Poet Joanah Madzime explores topics like these with vulnerability and artistry.  She digs into what many Christian artists steer clear of.  She tells God directly, and honestly, that she's done.  She's over it, and has a compelling list of reasons why.  In the midst of boldly confronting the audacity of faith, she creates a striking conversation:

What would your honest conversation with God be today?  You're allowed to have it, whether you consider yourself religious, spiritual, agnostic, or atheist.  None of us will fall off the end of the earth by speaking honestly, in all the messiness of life, with a God who may or may not be there, and may or may not respond.  We have freedom to be authentic.  It can take any form; some of us call it journaling, some call it venting, some call it praying.  But above all, let it be called honest, because faith, or art, or life, without honesty doesn't benefit anyone.

Sunday, March 28, 2021

Reckoning

If we've learned nothing else in the wake of the death of George Floyd last year, let us have learned to be more aware of discrepancies we used to turn a blind eye to.

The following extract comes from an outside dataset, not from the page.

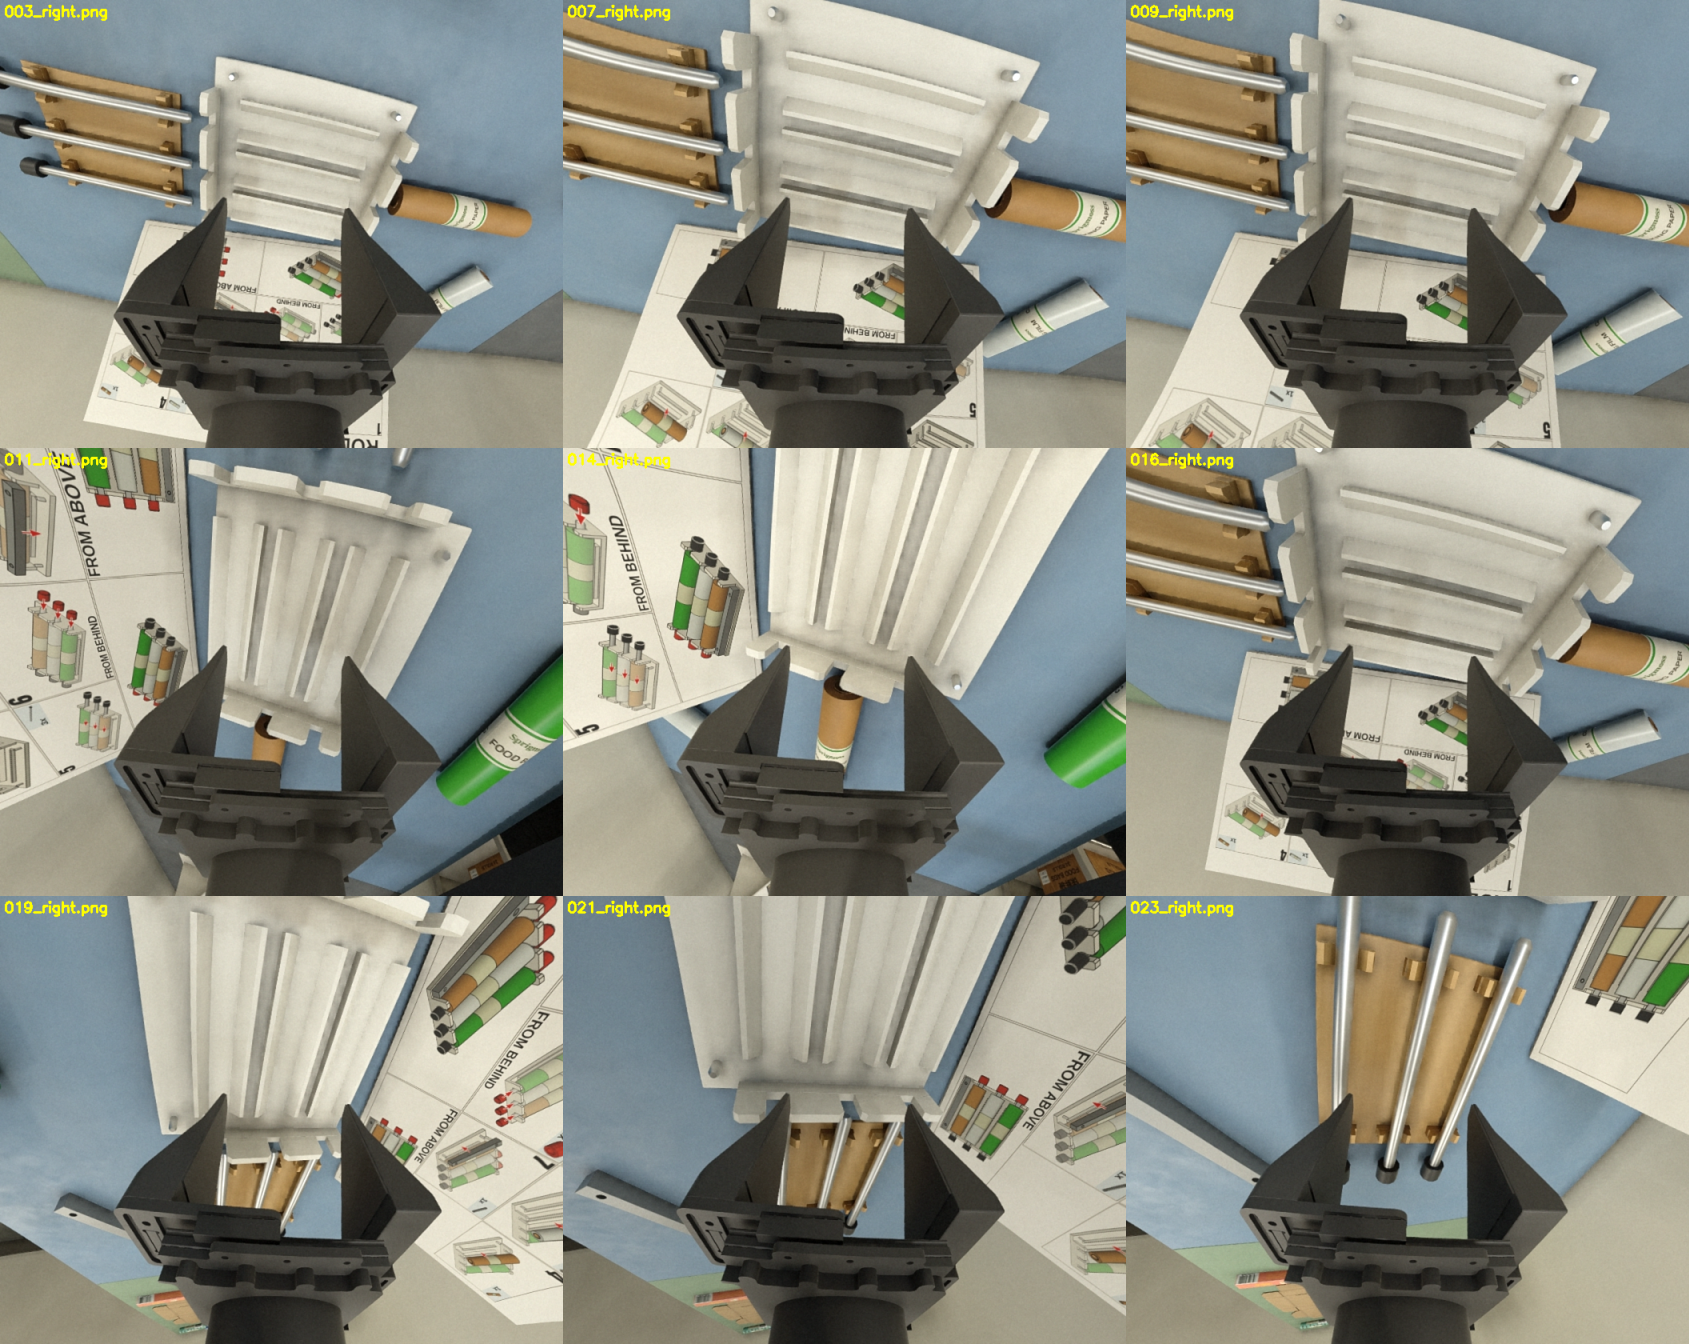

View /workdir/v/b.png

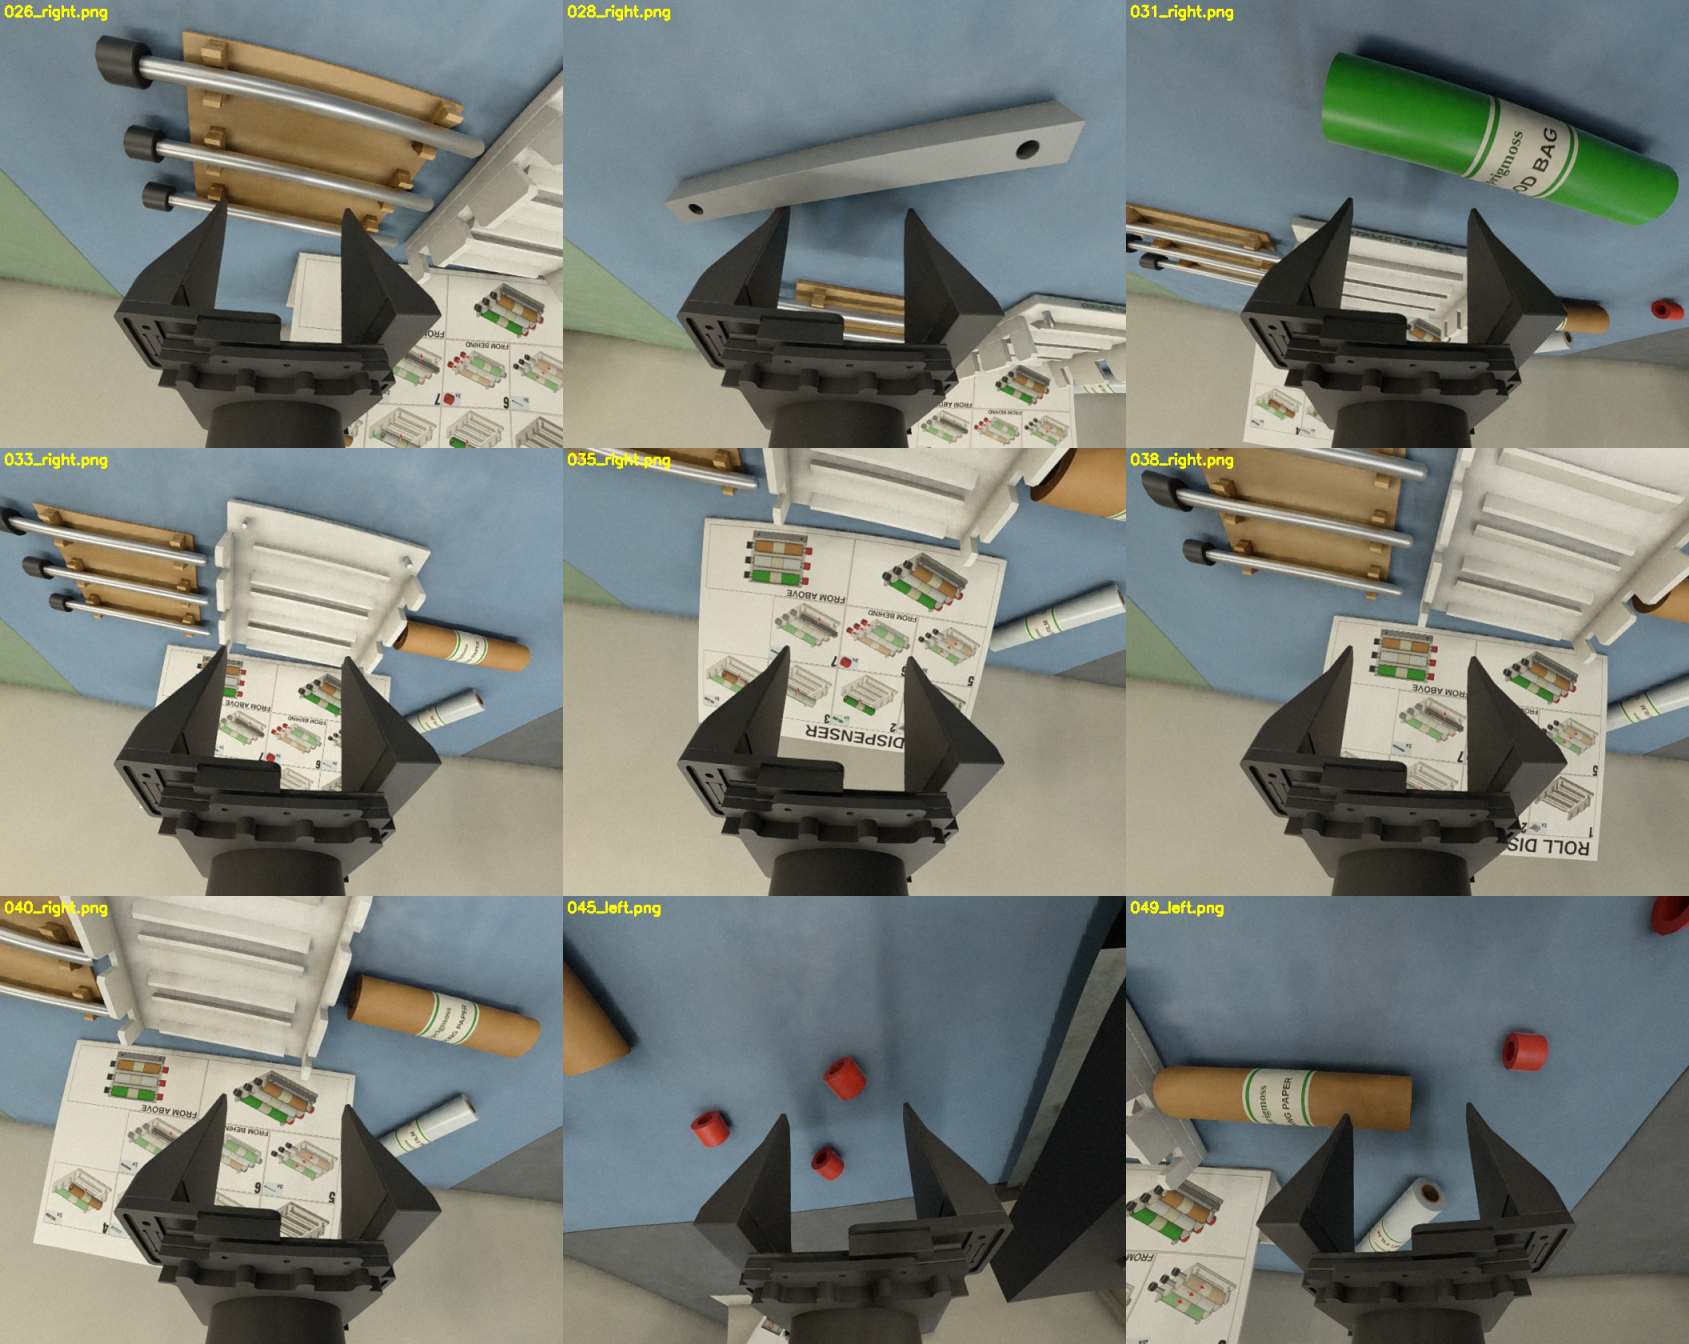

For the sake of my own awareness, I've begun doing what I call audits, where I take a quick diversity check of the media I consume as well as the things I share.  Are minority voices represented?  Am I in an echo chamber that looks and sounds like me?  Of the voices I've chosen to amplify, is there relative balance in the number of cultures and demographics of people?

As I do an audit of this blog, it's painfully clear I've fallen short of my own standard.  Over the course of 10 Sundays I've written about exclusively white artists with the exception of one Asian-American dancer.  Those artists have spanned multiple cultures, as three were from Spain and one was from Russia, but is God's voice in the secular arts only found in white influences?  Of course not.  I just haven't been intentional in providing a wider cross section of artistic voices, and that's something I can change.

That's why I like doing this type of audit in my life - the solutions aren't unattainable, so long as we choose to be aware.  It takes intentionality, but all of us can do that.  Whether you are a teacher who chooses to do an audit of the readings and books and resources you use in your curriculum, or a retailer who audits the imagery in your store to see what faces are represented in your ads, this is work we can all take part in.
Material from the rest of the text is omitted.